A capital project Scope of Work is a written description of the project that highlights the project objectives, features, requirements, and outcomes. It typically addresses two main objectives—the Scope of Facility and the Scope of Services:
- Scope of Facility: The Scope of Facility is a description of the physical plant and equipment to be designed and installed. In other words, this describes what is to be built.
- Scope of Services: The Scope of Services is a description of the engineering, procurement, and construction services to be provided. This typically includes a deliverables list that outlines the deliverables by discipline that will be produced in a particular project.
The Scope of Work may be an independent document or may be rolled into the contract.
Key Components of a Scope of Work
A strong Scope of Work and a robust definition of the project can minimize your chance of change orders, hidden costs, and schedule delays. Requirements for Scope of Work depend on the phase of the project.
As an EPC contractor, we receive Scopes of Work in all shapes and sizes; some are better and more fleshed out than others. In this article, we will be laying out some common components for a capital project Scope of Work of the Execution Phase (detail engineering and design through construction) of a project.
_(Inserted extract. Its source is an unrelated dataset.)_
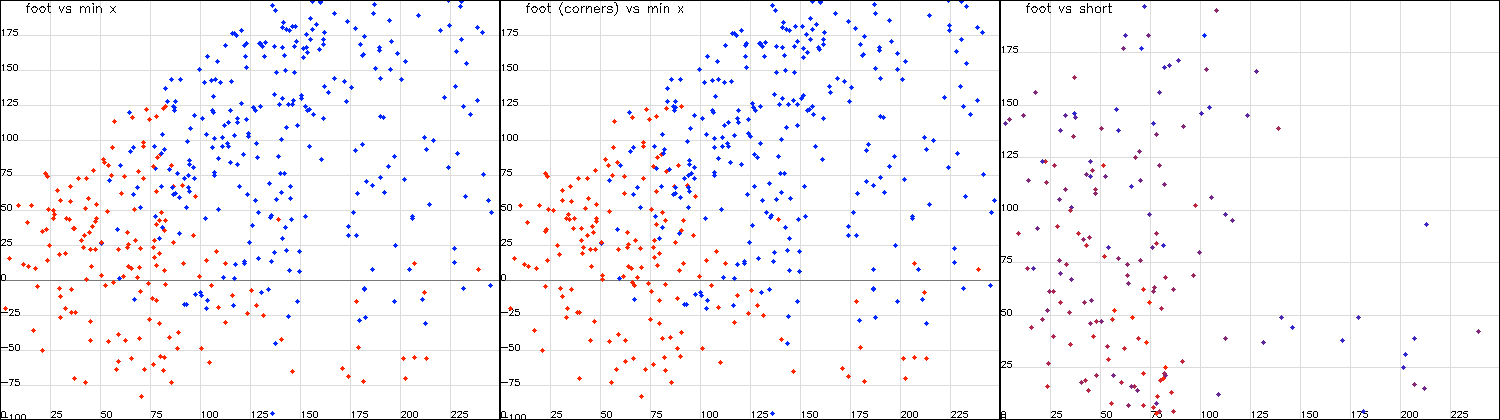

- Project location: The address for the project location should be clearly documented in the Scope of Work. This section may also reference applicable documents such as a general facility layout, structural steel/civil drawings, and mechanical piping drawings.
- Equipment: All equipment to be installed should be specified in this document.
- Project summary: A general summary of the project should be included in the Scope of Work. While the project as a whole is summarized for context, the scope specific to the contractor should be clearly stated in a Scope of Work document. For example, if your project involves installing a large piece of process equipment, but you only need the contractor to perform work once the equipment has been set, this should be specified.
- Applicable drawings and documentation: Minimum drawings/information at the start of detail design (for an “in-plant” project) should include complete P&IDs, equipment layout, and equipment drawings. Technical specifications should include engineering specifications and quality assurance/quality control requirements. Lists should include line lists, tie-in lists, equipment lists, instrument lists, and motor lists. HSE considerations may also be included in the Scope of Work.
- Responsibility matrix: A responsibility matrix, or Division of Responsibility (DOR), should be included to specify who does what. For example, sometimes owners purchase equipment, and sometimes contractors purchase equipment. Purchasing requirements include an Approved Manufacturers List (AML).
- Project outcomes: The overall expected outcomes for the project should be clearly defined in the Scope of Work.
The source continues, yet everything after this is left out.